By regulating the metabolism of immune cells, researchers are uncovering novel ways to suppress inflammation and treat autoimmune diseases.

Scientists have long recognized that metabolic-related disorders such as heart disease, type 2 diabetes and obesity have links to inflammation. But what if the converse were also true? What if inflammatory conditions such as rheumatoid arthritis and inflammatory bowel disease had a metabolic component to them?

In recent years, researchers in the burgeoning field of immunometabolism are exploring that exact question. Combining knowledge of cellular metabolism with immunology, experts are studying pathways to alter the metabolism of immune cells to switch off an unwarranted inflammatory response. “We’re working on harnessing the immune system through the control of cellular metabolism and asking whether we can keep the immune system in balance by tuning metabolic pathways,” says Samantha Hiemer, a post-doctoral fellow in the Inflammation and Immunology Unit at Pfizer’s Kendall Square, Cambridge research site.

Inflammation as ‘Friendly Fire’

The immune system is among the most powerful systems in the body, outfitted with an arsenal of defense cells that can destroy pathogens that cross its path. At the same time, the body has a variety of fail-safes to ensure that the immune system doesn’t attack itself. But sometimes these safeguards don’t work, and we get an unwarranted inflammatory response.  The simplest way to measure this response is to see a flood of immune cells, such as T-cells and B-cells, migrating into organs and tissues. “Autoimmunity is like friendly-fire – the immune system is too active and is attacking the body it’s supposed to be protecting,” says Hiemer.

A macrophage shown here engulfing tuberculous bacteria. The immune system is normally in what is called a “quiescent state” — it’s on the lookout for pathogens but not actively in fight mode. When it is time to attack, immune cells start to increase their metabolism, absorbing more nutrients in order produce the proteins essential for defense, such as cytokines and antibodies. The immune system needs to be activated in order for macrophages to be attracted to the bacteria site. 

In healthy people, the immune system is normally in what is called a “quiescent state” — it’s on the lookout for pathogens but not actively in fight mode. When it is time to attack, immune cells start to increase their metabolism, absorbing more nutrients in order produce the proteins essential for defense, such as cytokines and antibodies. 

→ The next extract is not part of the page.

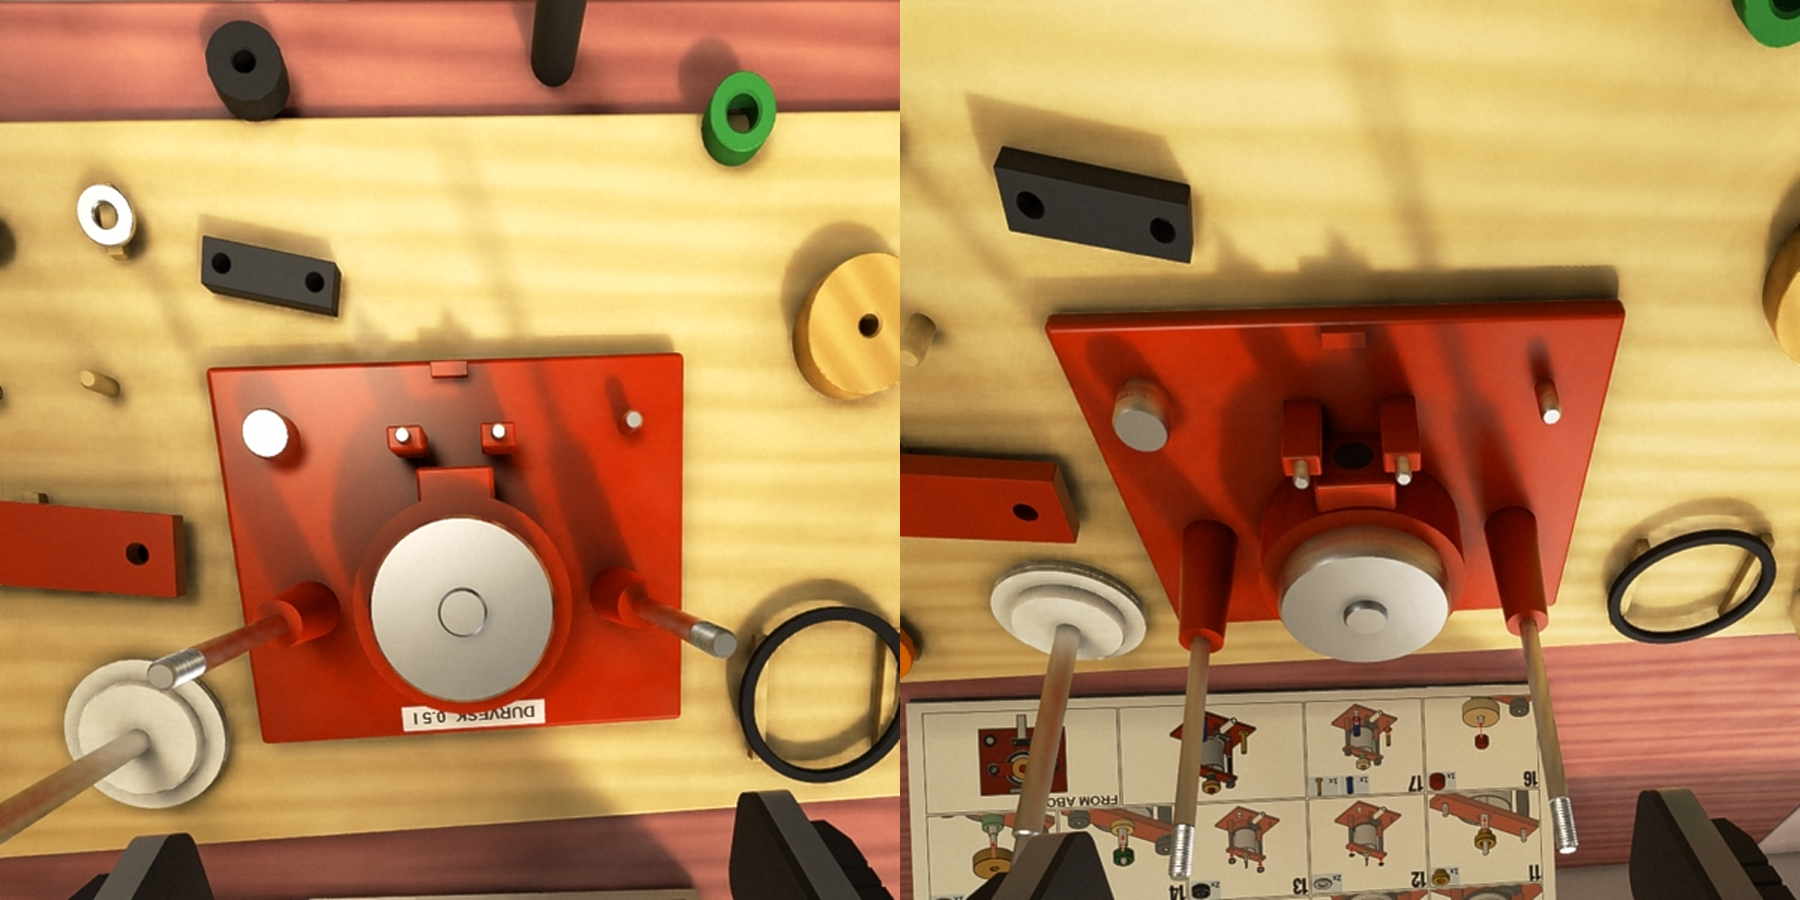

One of the check-and-balance mechanisms the immune system uses to regulate a response occurs via its metabolic pathways. The immune system has ways to trick itself into thinking it’s in starvation mode, shutting down metabolism and suppressing an immune response. One example of this is with developing fetuses. Why does the mother’s immune system normally not attack the baby, which contains foreign DNA from its father? The placenta has special cells on its inner lining, called trophoblasts, that release an enzyme known as IDO, tricking the mother’s immune cells inside the womb into perceiving the environment as “nutrient deprived.” “This microenvironment creates a barrier between mother and baby and because the mother’s immune cells don’t have enough nutrients available to mount an immune response, they can’t attack the baby,” says Hiemer.

‘Using a Cannon to Swat a Fly’

Many of the current therapies to treat autoimmune diseases work by suppressing the entire immune system, and are likened to using “a cannon to swat a fly.” While these therapies can successfully block an inflammatory response, they have the unwelcome side effect of leaving patients vulnerable to infection. The hope in developing these new therapies is to slightly alter the metabolism of immune cells to prevent cellular proliferation that causes inflammation while preserving the immune system.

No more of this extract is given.